Nationally, the male enrollment drops appear to signal two separate trends playing out.

The first trend is the scary one, a possible lost generation of males from low-income and working-class families. While Black males make up an outsized portion of that group, it’s important to keep an eye on white males as well, who also disappeared at very high rates.

Before COVID, there was already a severe shortage of jobs for young people with only a high school diploma; the drying up of service sector jobs during the pandemic means far fewer of those jobs. What happens to these young men over time?

To date, the Black Lives Matter movement has focused mostly on policing. This development could shift more attention to a focus on education and jobs.

The second trend is not scary. Several community college leaders say the pandemic has accelerated a trend that was building before the coronavirus crisis, an emphasis on getting specific job training, with or without attaining college credit or a degree.

That appears to be playing out in Louisiana, where there were only slight enrollment losses at South Louisiana Community College in Lafayette, which has strong workforce programs in maritime and computer science, but steep losses at Louisiana Delta Community College in Monroe, where the emphasis is more on earning degree credits, pointed out Monty Sullivan, president of the Louisiana Community & Technical College System.

Sullivan, who serves as board chair of the National Student Clearinghouse, watches these developments at both a state and national level. “There’s a movement of students, who are voting with their feet. They are engaging with colleges, but they are not engaging with the semester system. They don’t have four years to finish a degree. They need a skill set to go and get a paycheck.”

The need to find jobs immediately probably can’t explain all the male enrollment losses. Wouldn’t women have to seek work as well? In part, the gender differences can be explained by the gender makeups of chosen fields. Health care jobs, which draw more women than men, require traditional degrees.

But there’s another player here, one brought up by college leaders, and a factor that proved to be significant 11 years ago when I was researching Why Boys Fail: Saving our Sons from an Educational System That’s Leaving Them Behind. In brief, I discovered a K-12 education system that suddenly veered to ramping up literacy skills in the very early years, a time when boys are far less capable than girls of handling those demands. The idea behind the shift, getting students on an early track to college, was noble, but educators never adjusted to those early-learning gender differences.

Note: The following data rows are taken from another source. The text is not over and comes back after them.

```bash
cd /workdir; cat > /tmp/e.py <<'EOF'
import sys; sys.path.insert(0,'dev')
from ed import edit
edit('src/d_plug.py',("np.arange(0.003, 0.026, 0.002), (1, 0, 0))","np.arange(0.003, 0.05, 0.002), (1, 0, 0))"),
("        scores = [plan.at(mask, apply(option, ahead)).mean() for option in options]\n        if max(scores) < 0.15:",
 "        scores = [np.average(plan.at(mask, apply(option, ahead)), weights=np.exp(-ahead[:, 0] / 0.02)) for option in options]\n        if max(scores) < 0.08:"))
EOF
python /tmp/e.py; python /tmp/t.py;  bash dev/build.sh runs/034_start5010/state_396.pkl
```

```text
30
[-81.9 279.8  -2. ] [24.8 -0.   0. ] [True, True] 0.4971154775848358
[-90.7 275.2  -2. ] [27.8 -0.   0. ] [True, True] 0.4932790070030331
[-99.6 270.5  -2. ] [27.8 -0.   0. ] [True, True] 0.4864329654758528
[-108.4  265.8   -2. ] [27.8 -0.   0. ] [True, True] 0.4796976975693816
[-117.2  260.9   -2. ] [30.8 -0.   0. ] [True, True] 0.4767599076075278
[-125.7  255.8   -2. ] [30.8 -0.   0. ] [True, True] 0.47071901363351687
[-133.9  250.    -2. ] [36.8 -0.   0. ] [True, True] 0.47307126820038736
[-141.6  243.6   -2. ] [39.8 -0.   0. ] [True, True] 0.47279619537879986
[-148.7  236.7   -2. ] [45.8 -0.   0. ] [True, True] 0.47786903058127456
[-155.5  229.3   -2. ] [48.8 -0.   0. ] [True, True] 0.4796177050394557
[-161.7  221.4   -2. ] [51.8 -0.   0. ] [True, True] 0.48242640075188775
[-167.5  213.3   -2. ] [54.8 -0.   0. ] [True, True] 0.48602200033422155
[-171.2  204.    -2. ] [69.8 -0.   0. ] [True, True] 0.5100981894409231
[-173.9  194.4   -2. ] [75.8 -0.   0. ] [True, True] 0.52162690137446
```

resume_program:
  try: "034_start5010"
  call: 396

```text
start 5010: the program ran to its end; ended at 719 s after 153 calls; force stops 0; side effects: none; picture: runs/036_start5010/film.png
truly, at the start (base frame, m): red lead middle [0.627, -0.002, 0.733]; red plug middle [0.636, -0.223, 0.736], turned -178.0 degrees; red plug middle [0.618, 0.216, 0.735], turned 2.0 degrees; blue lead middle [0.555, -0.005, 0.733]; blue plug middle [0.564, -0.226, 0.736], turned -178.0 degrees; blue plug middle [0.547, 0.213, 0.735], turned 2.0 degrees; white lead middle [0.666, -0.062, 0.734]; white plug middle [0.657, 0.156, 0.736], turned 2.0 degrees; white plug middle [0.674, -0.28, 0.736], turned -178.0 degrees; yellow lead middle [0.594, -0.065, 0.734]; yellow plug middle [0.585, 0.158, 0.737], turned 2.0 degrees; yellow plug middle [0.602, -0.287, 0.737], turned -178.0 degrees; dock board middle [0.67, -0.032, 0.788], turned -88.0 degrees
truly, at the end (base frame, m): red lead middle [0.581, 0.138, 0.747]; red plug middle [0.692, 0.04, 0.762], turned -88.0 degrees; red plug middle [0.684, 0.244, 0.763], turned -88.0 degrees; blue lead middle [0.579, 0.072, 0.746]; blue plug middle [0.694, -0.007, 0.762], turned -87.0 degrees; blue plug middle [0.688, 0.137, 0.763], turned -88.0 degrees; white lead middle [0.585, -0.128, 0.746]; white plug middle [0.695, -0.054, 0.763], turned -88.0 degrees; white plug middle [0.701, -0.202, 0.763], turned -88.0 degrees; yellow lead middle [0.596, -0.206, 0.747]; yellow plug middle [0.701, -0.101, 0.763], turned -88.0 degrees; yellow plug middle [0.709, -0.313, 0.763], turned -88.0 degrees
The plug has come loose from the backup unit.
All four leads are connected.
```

Many boys, especially in middle- and upper-income families, adjusted quickly and caught up in literacy skills before the end of elementary school. But many did not, thus concluding that school was “for girls.” That helps explain the twin phenomenon: fewer men than women enroll in college, and fewer men than women are equipped with the intense literacy skills demanded in college, regardless of the major chosen, thus making them more fragile students.

Ivan Harrell II, president of Tacoma Community College (Ivan Harrell II)

Although all boys were impacted, including white boys from blue-collar families, the worst hit were Black males, who were more likely to face additional headwinds such as dangerous neighborhoods, troubled schools and less-stable families. The pandemic just made all that even worse.

“The pandemic highlighted so many inequities,” said Ivan Harrell II, president of Washington state’s Tacoma Community College. “Traditionally marginalized populations were impacted more by COVID, and they are now figuring how to support their families, which means they have to step away from education for a little while.”